Пожертвования «на Амур» были и посущественней. По сообщению журнала «Вестник Азии» (1909 № 2), первый амурский сплав, проведенный в 1854 году, стоил 110 тысяч рублей, а второй — в 1855 году — обошелся в 174 тысячи рублей. Оба сплава, как нетрудно подсчитать, обошлись в 284 тысячи рублей. Далеко не все в России знали, что 112 тысяч рублей на сплавы пожертвовали два сибирских промышленника — С. Ф. Соловьев и А. Г. Кузнецов. И современные исследователи, находясь в плену вульгаризаторских представлений, редко упоминают об этих людях — патриотах России.

Таких россиян — людей с широкой душой — было немало. Как тут не вспомнить золотопромышленника И. М Сибирякова, который пожертвовал 350 тысяч рублей на строительство медико-биологической лаборатории профессора П. Ф Лесгафта, впоследствии получившей мировое признание, 100 тысяч рублей на открытие Томского университета, выделил средства на организацию экспедицию Г. Н. Потанина и Н. М. Ядринцева. Его брат, А. М. Сибиряков, получил известность как щедрый жертвователь (ныне бы сказали «спонсор») на полярные экспедиции, одержимый за одну навигацию пройти от Архангельска до Владивостока.

Примечательно, что богач-филантроп С. Морозов, живший в роскошном «мавританском замке ради жены», «по отношению к себе был скуп, даже ходил в стоптанных ботинках», — писал М. Горький.

Стремление делать добро, творить благо у многих людей является потребностью души, ее выражением, избыток денег вовсе не обязательно служит основанием для филантропии. Известны феноменально скупые миллионеры, и далеко не каждый состоятельный человек способен поделиться своим богатством и неимущими людьми, с теми, кто попал в беду. Не потому ли родились пословицы «Сытый голодного не разумеет», «Своя рубашка ближе к телу»?
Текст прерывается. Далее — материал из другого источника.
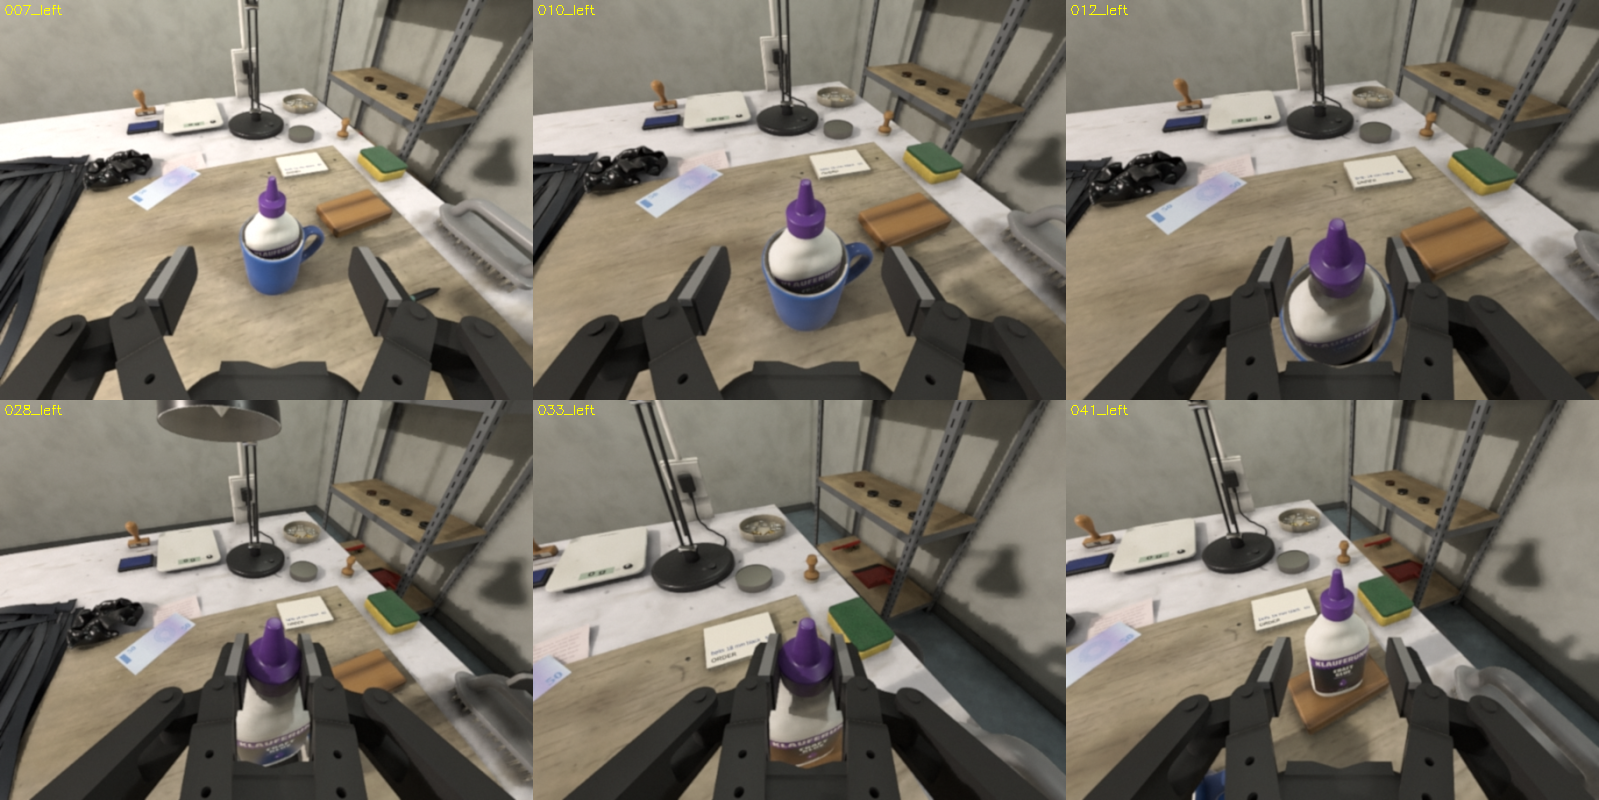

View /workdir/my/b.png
Мы уже говорили о том, что любовь к человеку, милосердие и другие высоконравственные черты у многих людей связываются с религией, с верой в бога. В какой-то степени такой взгляд популяризируется, как говорится, средствами массовой информации, поскольку отдельные журналисты и газетчики любят бить в колокола, не посмотрев в святцы. Они обычно ссылаются на Моисеево десятисловие, или 10 заповедей, на евангельский призыв «Возлюби ближнего твоего, как самого себя». В самом деле, церковники выдают Десятисловие за кодекс нравственности, умалчивая о том, что первые четыре заповеди к нему отношения не имеют. А доверчивым журналистам, очевидно, в голову не приходит мысль о том, что для полной надежности нужно самим заглянуть в Библию и внимательно вчитаться в эти самые 10 заповедей. Какое отношение к нравственности имеет требование единобожия, запрещение употреблять всуе имя Бога и поклоняться другим богам, а также запрет на труд в субботу?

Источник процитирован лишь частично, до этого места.